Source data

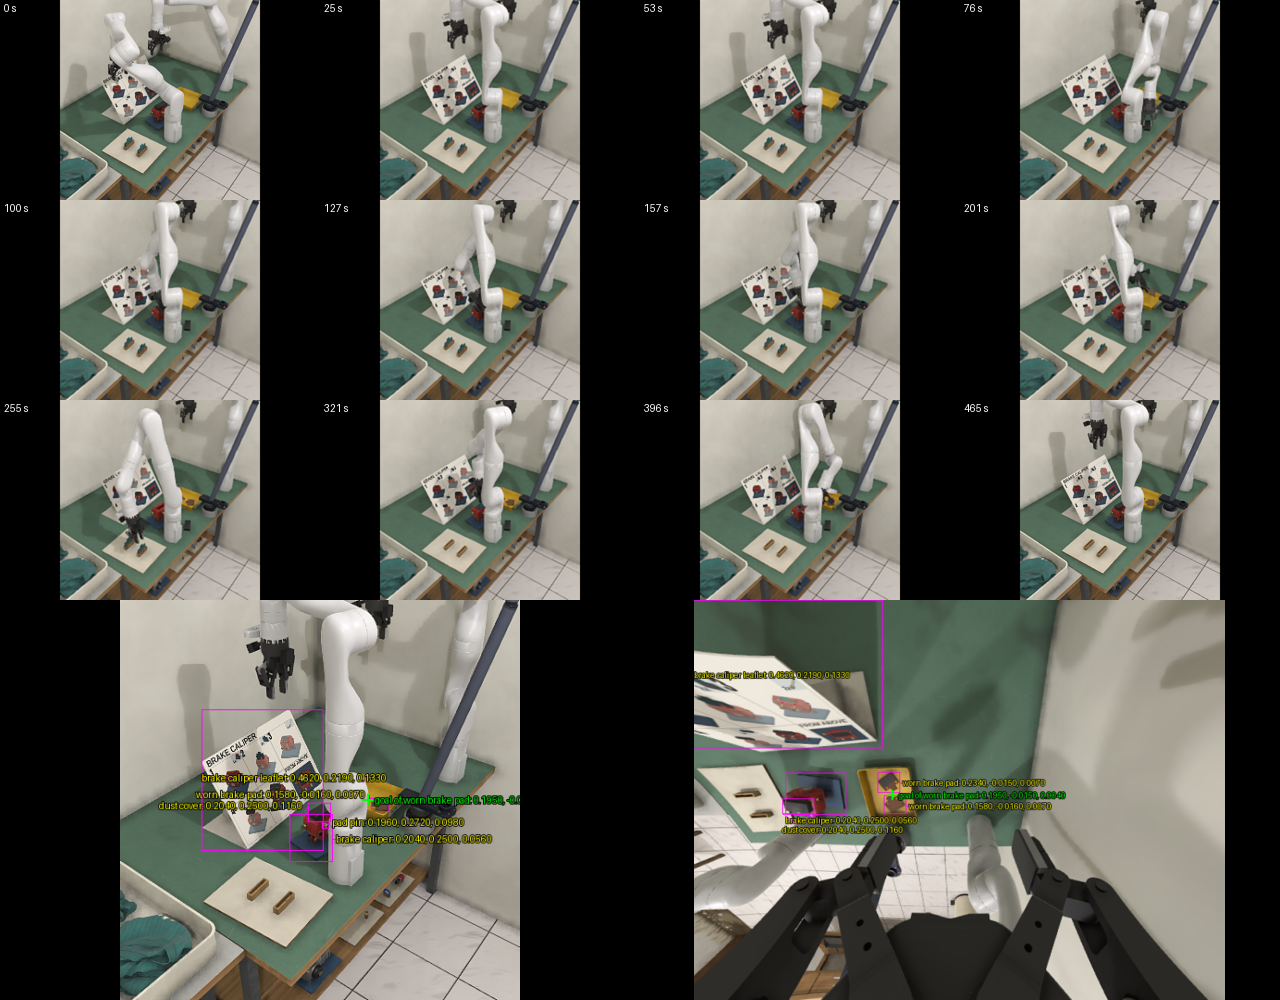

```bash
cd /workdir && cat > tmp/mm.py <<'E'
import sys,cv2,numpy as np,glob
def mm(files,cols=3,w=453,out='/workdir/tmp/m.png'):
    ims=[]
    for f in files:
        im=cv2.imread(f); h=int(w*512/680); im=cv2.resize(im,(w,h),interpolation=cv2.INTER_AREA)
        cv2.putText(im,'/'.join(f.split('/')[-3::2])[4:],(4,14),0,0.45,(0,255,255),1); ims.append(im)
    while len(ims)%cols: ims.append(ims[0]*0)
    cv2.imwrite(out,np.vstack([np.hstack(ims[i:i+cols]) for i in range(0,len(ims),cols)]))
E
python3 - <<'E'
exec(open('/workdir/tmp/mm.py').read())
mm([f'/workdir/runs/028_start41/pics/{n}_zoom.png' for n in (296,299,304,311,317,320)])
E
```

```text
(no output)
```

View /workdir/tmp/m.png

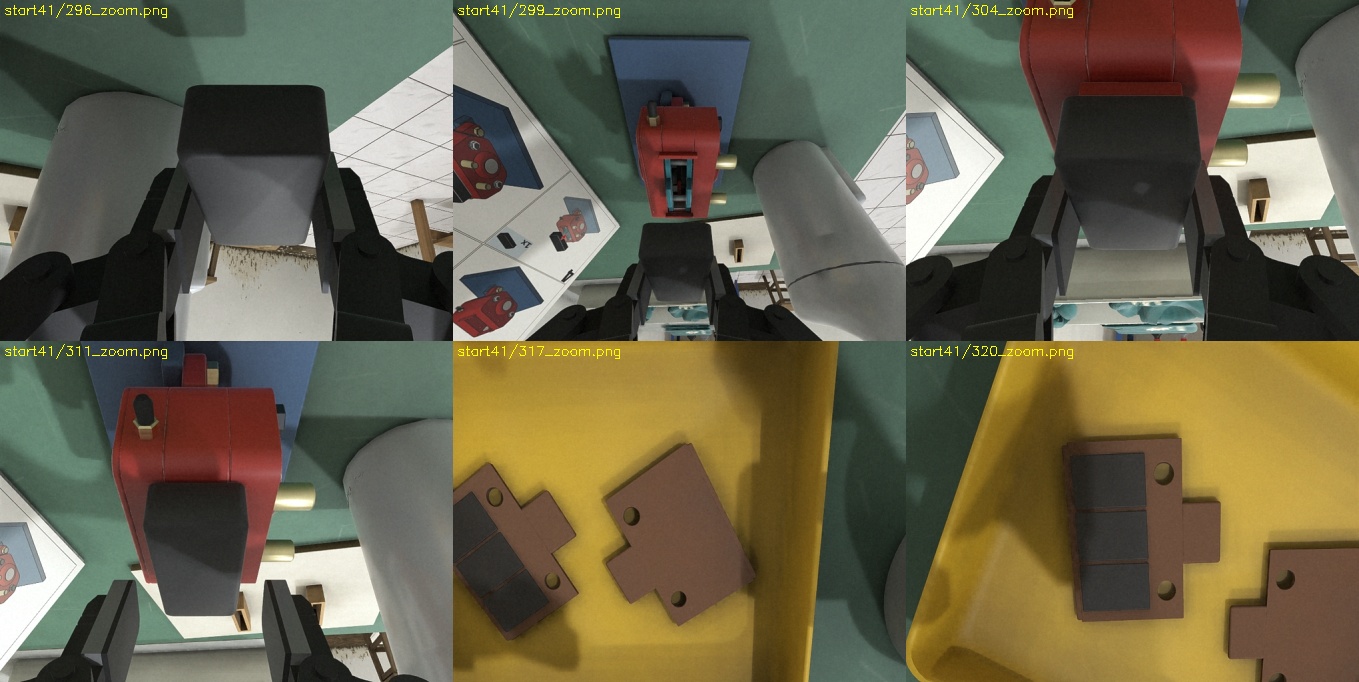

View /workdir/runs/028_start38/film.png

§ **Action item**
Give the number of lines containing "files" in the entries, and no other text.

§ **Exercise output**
2